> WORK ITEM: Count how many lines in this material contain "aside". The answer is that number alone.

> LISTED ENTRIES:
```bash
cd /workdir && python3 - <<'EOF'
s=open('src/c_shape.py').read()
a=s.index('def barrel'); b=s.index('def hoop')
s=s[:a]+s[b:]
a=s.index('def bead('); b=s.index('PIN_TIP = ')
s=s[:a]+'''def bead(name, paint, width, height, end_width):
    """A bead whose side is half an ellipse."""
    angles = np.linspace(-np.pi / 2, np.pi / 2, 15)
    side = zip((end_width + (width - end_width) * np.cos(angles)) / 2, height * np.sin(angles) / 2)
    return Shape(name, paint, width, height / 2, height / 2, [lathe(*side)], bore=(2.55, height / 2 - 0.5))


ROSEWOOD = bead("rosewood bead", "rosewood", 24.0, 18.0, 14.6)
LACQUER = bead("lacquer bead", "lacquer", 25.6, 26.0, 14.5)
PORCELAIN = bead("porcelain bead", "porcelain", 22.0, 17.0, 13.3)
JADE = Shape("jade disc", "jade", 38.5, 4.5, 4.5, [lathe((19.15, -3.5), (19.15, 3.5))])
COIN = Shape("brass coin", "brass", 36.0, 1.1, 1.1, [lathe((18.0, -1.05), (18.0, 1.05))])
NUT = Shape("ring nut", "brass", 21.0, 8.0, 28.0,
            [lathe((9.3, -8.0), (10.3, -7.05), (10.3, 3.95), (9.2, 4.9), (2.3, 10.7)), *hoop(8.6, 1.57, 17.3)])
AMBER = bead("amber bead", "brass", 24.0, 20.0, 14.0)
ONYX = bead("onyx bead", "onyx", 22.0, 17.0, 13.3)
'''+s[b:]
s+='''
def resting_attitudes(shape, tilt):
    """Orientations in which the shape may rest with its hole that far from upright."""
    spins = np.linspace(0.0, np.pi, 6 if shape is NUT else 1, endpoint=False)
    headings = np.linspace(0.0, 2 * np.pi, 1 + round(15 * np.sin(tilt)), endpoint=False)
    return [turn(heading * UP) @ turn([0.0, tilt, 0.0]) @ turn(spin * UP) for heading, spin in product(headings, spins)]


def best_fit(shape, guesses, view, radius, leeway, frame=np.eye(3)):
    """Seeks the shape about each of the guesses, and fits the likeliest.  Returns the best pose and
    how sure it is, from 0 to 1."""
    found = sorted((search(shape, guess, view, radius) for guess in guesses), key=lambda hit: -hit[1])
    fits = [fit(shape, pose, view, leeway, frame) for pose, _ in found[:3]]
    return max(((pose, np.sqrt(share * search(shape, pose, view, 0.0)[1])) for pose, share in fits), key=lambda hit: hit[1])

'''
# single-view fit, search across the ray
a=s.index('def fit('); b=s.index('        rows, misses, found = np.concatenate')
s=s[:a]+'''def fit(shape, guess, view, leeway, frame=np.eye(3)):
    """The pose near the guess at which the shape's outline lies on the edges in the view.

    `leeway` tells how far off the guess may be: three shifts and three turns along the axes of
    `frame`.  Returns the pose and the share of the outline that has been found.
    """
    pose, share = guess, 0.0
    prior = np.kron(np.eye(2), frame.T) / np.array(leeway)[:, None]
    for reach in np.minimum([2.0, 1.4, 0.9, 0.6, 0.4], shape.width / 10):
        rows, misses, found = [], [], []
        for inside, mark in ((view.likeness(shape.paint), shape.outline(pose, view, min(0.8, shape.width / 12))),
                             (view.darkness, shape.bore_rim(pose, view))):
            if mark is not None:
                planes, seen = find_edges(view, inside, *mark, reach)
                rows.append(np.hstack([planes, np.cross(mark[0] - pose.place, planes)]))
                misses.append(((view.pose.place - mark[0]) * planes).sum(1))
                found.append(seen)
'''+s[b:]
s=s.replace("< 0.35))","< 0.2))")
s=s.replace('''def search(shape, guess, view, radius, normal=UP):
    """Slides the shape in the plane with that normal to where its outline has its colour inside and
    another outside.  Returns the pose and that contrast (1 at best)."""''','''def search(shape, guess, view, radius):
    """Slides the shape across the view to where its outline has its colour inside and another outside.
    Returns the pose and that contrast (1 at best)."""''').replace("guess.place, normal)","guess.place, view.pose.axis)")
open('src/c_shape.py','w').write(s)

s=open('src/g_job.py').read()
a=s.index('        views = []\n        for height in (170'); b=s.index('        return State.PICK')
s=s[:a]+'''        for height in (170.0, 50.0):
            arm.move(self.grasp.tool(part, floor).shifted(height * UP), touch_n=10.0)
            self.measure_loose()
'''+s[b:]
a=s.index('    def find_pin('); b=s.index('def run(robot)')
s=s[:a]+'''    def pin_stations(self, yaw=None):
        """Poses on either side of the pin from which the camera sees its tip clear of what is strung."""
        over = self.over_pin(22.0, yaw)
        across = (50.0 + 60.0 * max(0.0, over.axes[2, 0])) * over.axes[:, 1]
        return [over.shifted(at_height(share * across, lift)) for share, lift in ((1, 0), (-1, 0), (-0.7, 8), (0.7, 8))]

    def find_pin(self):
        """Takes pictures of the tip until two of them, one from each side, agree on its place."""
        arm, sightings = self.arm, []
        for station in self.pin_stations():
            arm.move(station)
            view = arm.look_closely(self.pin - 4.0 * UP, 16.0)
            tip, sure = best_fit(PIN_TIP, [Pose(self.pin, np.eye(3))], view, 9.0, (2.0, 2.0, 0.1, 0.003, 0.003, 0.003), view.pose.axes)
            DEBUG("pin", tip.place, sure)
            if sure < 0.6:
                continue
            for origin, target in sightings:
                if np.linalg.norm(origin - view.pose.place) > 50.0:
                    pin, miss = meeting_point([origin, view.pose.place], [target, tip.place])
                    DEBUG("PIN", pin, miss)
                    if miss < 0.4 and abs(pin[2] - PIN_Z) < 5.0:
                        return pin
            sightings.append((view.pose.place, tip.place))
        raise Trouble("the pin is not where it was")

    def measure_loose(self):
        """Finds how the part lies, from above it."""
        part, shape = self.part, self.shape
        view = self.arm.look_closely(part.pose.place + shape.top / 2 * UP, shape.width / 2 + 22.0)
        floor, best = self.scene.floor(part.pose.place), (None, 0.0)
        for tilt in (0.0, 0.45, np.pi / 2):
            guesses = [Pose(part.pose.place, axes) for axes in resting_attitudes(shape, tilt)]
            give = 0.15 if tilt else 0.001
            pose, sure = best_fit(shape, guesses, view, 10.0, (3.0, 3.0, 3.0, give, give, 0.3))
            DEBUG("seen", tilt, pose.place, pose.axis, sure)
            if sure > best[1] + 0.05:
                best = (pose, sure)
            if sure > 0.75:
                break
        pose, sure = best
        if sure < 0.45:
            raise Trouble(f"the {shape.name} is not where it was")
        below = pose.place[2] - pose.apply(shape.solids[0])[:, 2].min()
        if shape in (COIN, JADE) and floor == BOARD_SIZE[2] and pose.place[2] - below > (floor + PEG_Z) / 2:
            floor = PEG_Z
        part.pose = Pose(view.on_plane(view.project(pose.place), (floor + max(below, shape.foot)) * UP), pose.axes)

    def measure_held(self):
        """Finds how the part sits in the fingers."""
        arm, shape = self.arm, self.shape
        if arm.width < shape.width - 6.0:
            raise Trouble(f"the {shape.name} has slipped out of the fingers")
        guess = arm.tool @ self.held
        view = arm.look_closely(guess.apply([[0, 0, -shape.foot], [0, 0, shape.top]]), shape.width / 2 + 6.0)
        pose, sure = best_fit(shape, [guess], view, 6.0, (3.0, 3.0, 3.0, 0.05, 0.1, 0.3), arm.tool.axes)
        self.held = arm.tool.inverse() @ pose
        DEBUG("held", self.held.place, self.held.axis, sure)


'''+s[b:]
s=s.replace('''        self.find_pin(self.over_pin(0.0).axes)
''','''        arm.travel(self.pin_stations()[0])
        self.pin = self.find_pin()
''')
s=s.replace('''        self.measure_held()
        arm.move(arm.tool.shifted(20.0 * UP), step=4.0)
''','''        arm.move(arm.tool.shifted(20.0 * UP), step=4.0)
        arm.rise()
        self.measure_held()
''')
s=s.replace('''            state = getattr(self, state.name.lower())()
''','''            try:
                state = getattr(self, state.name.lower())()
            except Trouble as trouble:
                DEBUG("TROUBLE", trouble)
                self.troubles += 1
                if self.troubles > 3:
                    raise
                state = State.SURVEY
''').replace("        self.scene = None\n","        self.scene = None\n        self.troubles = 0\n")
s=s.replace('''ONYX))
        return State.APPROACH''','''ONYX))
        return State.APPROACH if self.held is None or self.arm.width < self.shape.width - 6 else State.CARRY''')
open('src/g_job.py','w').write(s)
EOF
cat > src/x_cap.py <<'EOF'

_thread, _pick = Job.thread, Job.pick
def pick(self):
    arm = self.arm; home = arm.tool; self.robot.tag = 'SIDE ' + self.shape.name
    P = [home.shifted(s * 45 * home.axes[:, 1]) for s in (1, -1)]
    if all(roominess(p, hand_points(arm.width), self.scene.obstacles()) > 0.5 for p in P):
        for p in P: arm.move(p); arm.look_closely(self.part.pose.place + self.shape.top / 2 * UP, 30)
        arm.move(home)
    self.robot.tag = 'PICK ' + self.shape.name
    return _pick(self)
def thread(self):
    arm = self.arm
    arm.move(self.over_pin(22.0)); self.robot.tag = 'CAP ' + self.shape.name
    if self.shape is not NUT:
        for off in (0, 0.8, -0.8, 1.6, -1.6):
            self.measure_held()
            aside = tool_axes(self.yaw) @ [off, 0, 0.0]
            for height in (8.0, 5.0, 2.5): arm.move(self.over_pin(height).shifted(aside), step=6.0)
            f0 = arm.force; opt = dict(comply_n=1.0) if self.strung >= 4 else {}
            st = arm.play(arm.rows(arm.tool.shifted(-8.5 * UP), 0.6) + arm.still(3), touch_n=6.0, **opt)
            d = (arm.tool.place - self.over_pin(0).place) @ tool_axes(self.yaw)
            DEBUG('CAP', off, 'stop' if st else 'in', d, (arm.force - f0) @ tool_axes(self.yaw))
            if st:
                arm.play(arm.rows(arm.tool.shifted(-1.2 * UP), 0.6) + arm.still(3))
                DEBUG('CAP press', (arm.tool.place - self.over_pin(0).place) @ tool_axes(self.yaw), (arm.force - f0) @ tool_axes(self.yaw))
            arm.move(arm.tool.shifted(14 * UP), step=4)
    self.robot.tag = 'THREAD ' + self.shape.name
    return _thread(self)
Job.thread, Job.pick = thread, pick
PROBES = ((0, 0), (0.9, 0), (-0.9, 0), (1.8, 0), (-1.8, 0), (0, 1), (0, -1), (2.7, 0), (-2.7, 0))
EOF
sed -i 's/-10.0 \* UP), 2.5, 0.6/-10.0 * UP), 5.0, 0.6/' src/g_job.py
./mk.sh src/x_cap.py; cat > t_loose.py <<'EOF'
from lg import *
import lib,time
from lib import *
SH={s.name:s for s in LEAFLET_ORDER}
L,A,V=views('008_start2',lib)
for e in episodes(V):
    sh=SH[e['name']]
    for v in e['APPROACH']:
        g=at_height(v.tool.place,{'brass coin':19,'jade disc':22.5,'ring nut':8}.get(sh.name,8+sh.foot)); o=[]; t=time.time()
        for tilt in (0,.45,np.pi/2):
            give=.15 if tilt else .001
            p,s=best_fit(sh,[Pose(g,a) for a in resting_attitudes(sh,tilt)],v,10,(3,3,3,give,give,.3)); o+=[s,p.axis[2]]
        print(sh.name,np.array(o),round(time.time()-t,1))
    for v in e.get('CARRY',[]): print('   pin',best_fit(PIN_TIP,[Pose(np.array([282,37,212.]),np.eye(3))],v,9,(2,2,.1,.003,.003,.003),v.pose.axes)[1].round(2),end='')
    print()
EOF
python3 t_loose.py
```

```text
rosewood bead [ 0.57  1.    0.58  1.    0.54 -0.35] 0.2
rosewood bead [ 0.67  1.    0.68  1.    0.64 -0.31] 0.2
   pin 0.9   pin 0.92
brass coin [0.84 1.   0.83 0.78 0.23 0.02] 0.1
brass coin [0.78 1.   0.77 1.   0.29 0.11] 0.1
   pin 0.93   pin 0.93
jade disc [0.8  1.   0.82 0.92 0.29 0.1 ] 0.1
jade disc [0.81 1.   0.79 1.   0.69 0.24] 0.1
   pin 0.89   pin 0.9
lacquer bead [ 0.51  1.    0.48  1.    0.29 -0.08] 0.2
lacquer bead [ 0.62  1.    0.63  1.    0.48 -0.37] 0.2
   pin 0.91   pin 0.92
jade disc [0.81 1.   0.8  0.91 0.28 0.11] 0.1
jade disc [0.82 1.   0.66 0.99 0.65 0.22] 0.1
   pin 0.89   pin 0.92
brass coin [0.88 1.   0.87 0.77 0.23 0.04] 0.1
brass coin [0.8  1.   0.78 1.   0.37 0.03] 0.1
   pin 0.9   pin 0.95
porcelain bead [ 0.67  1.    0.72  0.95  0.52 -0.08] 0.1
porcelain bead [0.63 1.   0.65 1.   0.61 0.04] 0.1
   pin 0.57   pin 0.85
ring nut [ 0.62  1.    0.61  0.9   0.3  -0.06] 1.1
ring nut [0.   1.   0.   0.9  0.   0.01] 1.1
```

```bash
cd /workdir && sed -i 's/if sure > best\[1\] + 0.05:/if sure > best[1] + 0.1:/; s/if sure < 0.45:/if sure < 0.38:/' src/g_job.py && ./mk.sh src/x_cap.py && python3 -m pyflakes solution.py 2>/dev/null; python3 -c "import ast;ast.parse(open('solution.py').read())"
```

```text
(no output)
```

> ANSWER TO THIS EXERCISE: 2